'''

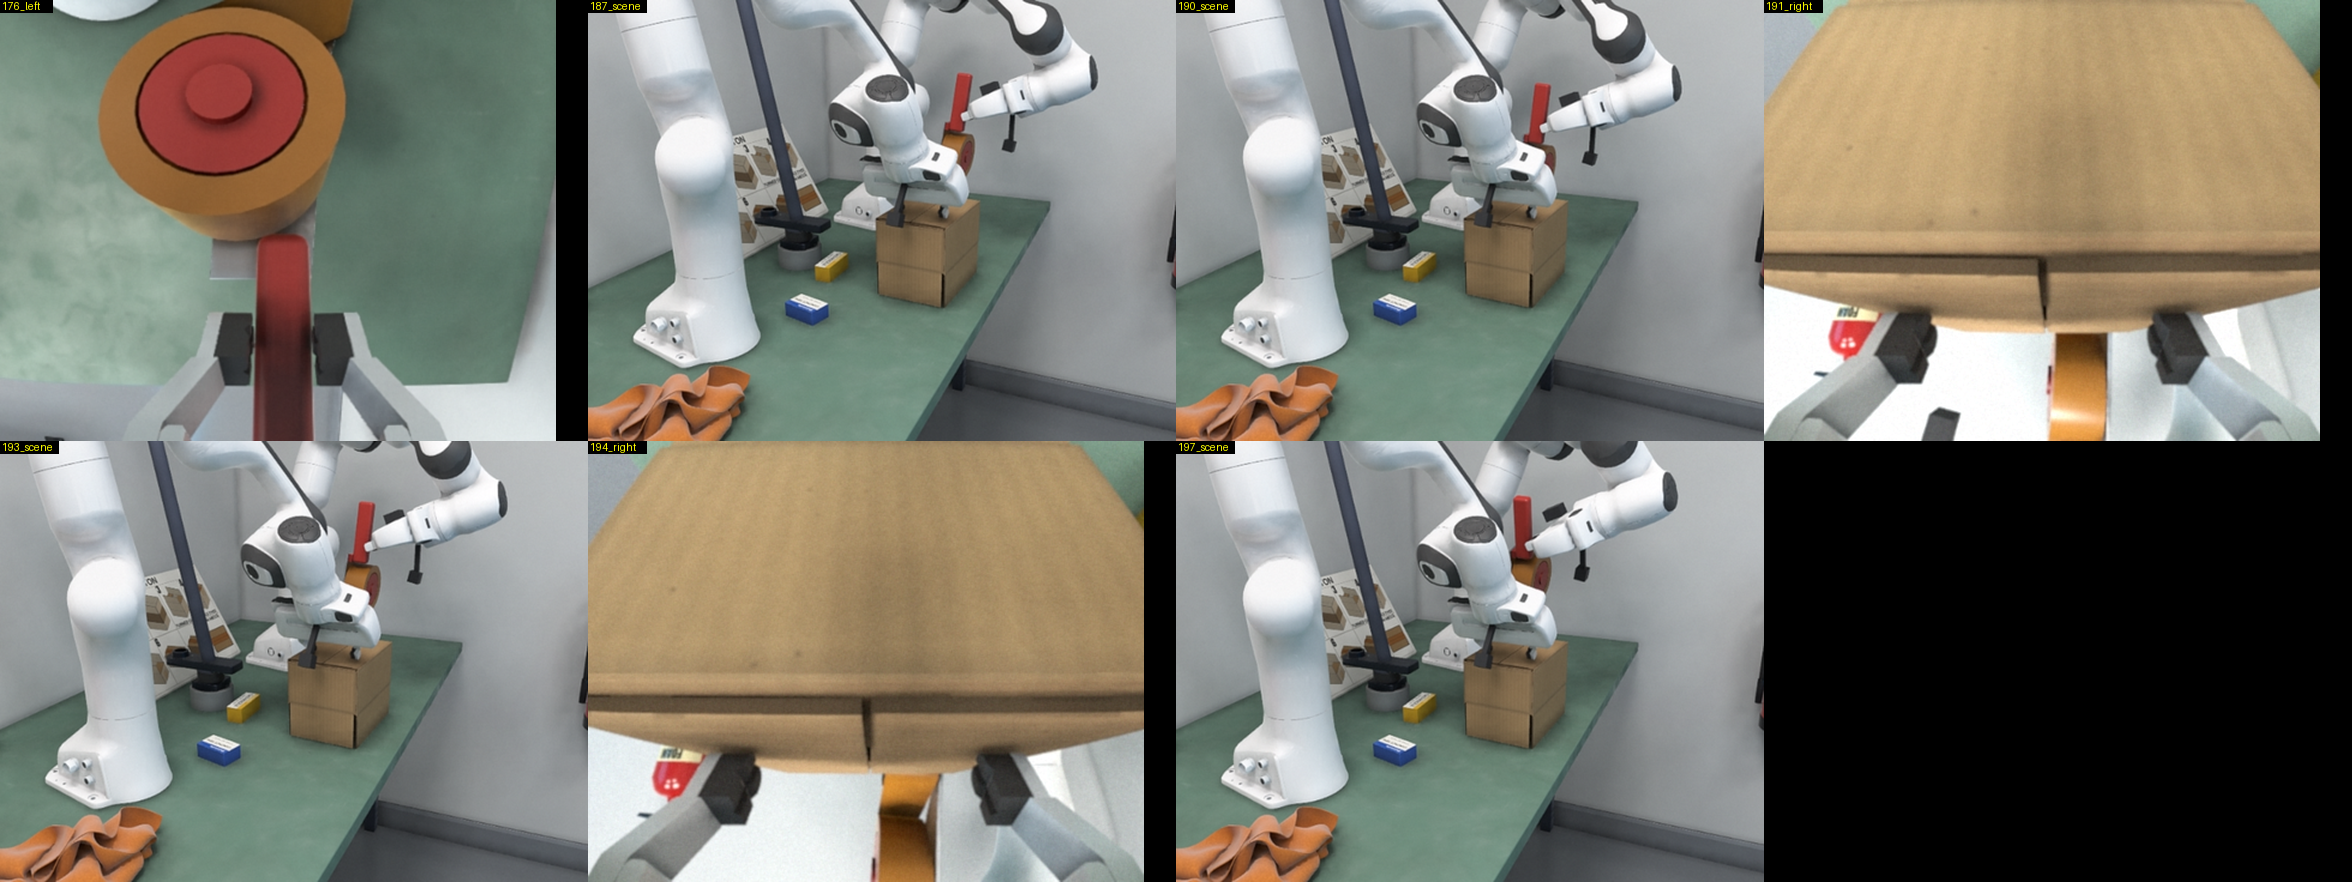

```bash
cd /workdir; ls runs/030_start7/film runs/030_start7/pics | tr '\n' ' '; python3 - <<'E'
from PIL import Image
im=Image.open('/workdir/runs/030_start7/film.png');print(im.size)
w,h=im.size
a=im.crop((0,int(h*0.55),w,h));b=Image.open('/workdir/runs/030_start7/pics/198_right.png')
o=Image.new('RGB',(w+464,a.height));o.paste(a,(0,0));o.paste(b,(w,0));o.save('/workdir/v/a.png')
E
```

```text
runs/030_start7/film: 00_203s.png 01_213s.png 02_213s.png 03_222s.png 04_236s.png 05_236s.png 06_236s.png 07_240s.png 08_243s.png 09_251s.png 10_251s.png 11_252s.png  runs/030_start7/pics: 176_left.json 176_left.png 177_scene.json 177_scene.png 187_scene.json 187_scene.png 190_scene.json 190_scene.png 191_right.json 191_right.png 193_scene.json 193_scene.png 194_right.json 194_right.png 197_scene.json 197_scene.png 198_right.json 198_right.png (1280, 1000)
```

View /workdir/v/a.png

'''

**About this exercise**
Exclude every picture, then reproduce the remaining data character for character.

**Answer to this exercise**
```bash
cd /workdir; ls runs/030_start7/film runs/030_start7/pics | tr '\n' ' '; python3 - <<'E'
from PIL import Image
im=Image.open('/workdir/runs/030_start7/film.png');print(im.size)
w,h=im.size
a=im.crop((0,int(h*0.55),w,h));b=Image.open('/workdir/runs/030_start7/pics/198_right.png')
o=Image.new('RGB',(w+464,a.height));o.paste(a,(0,0));o.paste(b,(w,0));o.save('/workdir/v/a.png')
E
```

```text
runs/030_start7/film: 00_203s.png 01_213s.png 02_213s.png 03_222s.png 04_236s.png 05_236s.png 06_236s.png 07_240s.png 08_243s.png 09_251s.png 10_251s.png 11_252s.png  runs/030_start7/pics: 176_left.json 176_left.png 177_scene.json 177_scene.png 187_scene.json 187_scene.png 190_scene.json 190_scene.png 191_right.json 191_right.png 193_scene.json 193_scene.png 194_right.json 194_right.png 197_scene.json 197_scene.png 198_right.json 198_right.png (1280, 1000)
```

View /workdir/v/a.png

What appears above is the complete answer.